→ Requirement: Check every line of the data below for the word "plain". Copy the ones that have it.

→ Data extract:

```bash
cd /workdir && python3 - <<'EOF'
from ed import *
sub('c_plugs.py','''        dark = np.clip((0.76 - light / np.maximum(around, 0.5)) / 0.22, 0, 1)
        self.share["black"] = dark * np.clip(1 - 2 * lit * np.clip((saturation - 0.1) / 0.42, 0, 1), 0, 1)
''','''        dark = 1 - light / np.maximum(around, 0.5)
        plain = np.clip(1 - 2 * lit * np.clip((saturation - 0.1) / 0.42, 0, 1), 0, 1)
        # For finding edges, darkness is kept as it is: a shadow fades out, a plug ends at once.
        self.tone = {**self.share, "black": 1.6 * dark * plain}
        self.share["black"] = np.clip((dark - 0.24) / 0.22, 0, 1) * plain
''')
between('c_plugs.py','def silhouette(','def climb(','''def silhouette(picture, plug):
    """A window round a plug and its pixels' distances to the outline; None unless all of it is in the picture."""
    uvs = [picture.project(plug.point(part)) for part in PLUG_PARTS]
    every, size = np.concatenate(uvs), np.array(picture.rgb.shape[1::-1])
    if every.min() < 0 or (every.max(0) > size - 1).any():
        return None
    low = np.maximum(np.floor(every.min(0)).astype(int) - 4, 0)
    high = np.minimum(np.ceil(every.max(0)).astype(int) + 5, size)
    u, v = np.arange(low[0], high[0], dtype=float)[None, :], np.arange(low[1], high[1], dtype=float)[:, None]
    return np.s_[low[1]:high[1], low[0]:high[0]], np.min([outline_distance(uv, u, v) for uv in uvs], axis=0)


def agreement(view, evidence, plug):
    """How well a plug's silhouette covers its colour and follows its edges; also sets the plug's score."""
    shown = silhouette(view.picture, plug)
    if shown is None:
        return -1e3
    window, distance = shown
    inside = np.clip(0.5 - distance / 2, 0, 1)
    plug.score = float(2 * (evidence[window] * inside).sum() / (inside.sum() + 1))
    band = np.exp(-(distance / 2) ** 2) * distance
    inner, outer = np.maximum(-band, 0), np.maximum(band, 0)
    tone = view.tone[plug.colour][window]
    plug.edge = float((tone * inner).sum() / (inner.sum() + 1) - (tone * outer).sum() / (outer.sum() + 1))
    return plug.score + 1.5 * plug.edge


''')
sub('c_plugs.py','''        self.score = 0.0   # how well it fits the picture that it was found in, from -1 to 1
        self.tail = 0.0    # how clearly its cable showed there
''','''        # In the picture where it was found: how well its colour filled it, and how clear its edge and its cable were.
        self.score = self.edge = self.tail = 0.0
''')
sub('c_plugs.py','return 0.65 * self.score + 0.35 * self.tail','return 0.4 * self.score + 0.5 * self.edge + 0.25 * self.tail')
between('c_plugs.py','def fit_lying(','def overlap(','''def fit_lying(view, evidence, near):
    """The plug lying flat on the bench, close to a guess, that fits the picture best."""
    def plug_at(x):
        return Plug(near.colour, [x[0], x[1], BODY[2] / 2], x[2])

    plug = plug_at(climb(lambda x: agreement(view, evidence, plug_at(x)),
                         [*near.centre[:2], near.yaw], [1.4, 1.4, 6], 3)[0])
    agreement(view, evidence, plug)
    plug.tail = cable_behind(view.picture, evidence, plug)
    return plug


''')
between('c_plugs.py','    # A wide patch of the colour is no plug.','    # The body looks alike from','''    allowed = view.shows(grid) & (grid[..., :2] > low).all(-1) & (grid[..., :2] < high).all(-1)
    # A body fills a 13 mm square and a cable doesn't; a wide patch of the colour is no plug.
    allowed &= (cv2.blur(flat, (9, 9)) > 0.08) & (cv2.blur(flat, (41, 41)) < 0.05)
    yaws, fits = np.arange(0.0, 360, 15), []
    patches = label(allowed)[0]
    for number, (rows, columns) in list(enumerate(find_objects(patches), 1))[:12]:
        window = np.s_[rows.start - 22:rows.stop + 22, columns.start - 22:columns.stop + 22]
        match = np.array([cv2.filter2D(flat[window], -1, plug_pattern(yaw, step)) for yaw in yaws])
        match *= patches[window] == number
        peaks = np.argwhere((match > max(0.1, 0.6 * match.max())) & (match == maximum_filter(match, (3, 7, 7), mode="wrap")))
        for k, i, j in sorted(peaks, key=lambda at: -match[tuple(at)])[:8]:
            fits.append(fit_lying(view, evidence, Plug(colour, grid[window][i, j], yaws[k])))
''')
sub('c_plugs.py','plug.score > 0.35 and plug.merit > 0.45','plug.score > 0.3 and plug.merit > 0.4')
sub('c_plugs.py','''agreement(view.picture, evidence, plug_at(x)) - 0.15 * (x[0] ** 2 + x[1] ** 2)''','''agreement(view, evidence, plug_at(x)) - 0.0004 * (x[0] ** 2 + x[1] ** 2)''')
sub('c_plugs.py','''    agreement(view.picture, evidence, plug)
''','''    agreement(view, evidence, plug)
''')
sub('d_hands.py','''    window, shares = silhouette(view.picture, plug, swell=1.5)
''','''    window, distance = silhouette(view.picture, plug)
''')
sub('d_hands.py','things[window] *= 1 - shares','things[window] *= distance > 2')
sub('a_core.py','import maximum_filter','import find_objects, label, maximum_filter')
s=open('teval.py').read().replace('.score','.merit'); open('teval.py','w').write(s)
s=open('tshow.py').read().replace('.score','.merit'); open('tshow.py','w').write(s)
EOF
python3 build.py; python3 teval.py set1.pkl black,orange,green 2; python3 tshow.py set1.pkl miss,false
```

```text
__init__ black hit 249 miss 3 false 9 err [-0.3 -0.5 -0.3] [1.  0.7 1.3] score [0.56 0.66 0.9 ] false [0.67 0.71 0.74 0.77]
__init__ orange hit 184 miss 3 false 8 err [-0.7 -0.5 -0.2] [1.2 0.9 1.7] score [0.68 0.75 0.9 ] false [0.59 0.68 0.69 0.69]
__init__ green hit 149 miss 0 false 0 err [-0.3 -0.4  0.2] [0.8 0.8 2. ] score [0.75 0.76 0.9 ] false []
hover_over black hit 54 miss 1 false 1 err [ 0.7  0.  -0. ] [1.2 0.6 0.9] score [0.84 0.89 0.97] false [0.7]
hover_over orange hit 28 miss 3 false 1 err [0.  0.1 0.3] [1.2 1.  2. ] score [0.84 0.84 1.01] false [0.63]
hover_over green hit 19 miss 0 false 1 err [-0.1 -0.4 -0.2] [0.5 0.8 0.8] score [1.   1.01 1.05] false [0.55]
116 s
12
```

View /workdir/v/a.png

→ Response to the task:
        plain = np.clip(1 - 2 * lit * np.clip((saturation - 0.1) / 0.42, 0, 1), 0, 1)
        self.tone = {**self.share, "black": 1.6 * dark * plain}
        self.share["black"] = np.clip((dark - 0.24) / 0.22, 0, 1) * plain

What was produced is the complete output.